Capa Rota
Analog photography, monoprints, drypoint etching, single-channel video, camera-based performance | dec 2025
This work maps the friction between Hassani’s skin and the fractured surfaces of Buenos Aires. From the worn tiles of Constitución to the cracked pavements near Once, Aiman gathers the city’s damage: an involuntary script etched into its skin. Hassani pairs these urban textures with microscopic images of Aiman's own skin, drawing a shared vocabulary of pressure, memory, and refusal. The grid becomes a site of tension, not order: lines loop, hesitate, scar. They mark not decoration, but resistance.
Layered across print, glass, video, and gesture, the work asks: what does skin remember that concrete forgets? What remains after touch, weight, or disappearance?

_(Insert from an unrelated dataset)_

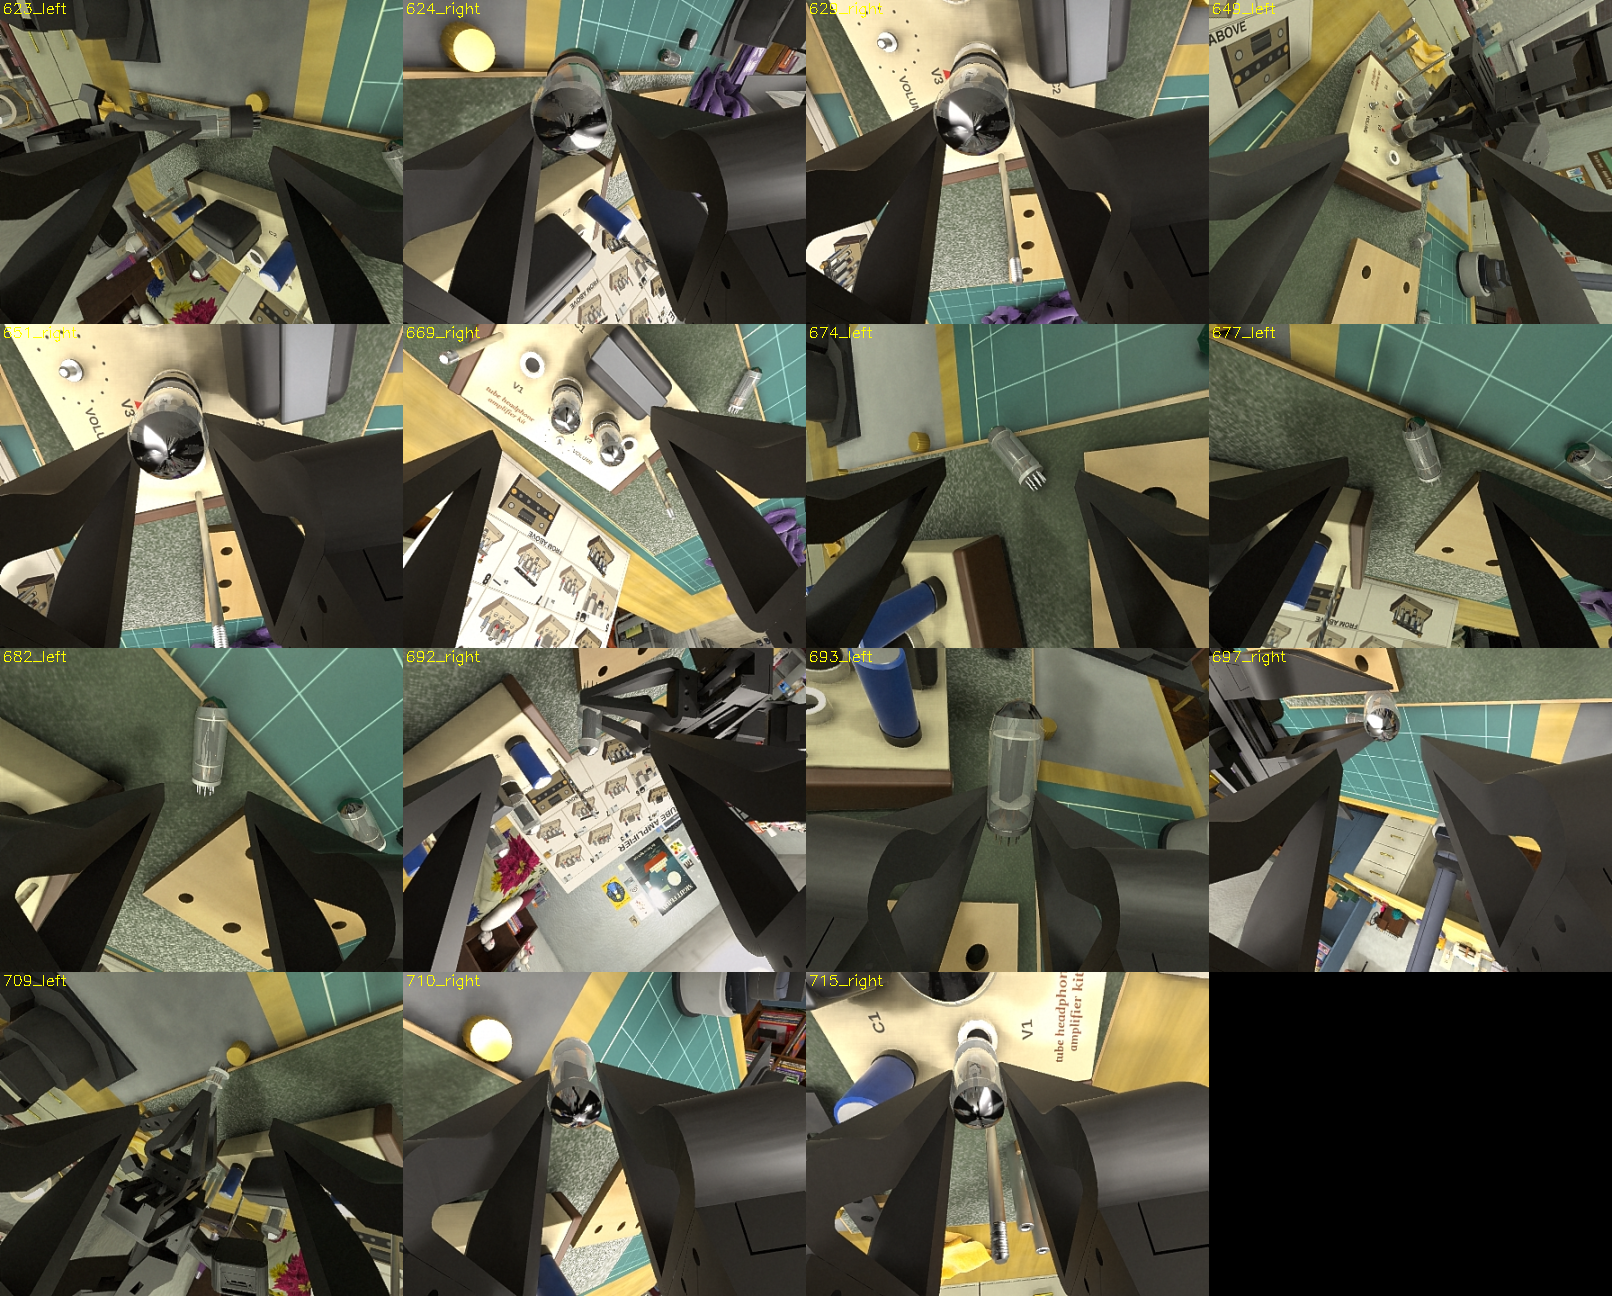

In the video component, Hassani traces Aiman's own skin through the rhythm of Argentine tango and the ambient noise of the city. The camera moves in rhythmic pulls, from one patch of skin to another, guided by sound rather than spectacle. Skin here is not a dancer, but a landscape: filmed microscopically, fragment by fragment, it becomes a felt terrain. Rhythm emerges not from bodily performance, but from the gaze as it moves: across, around, and in between. Tango and city sounds don’t score a dance; they structure a way of looking, of sensing, of returning. Each medium carries its own friction: between body and structure, surface and imprint, imposed rhythm and embodied timing.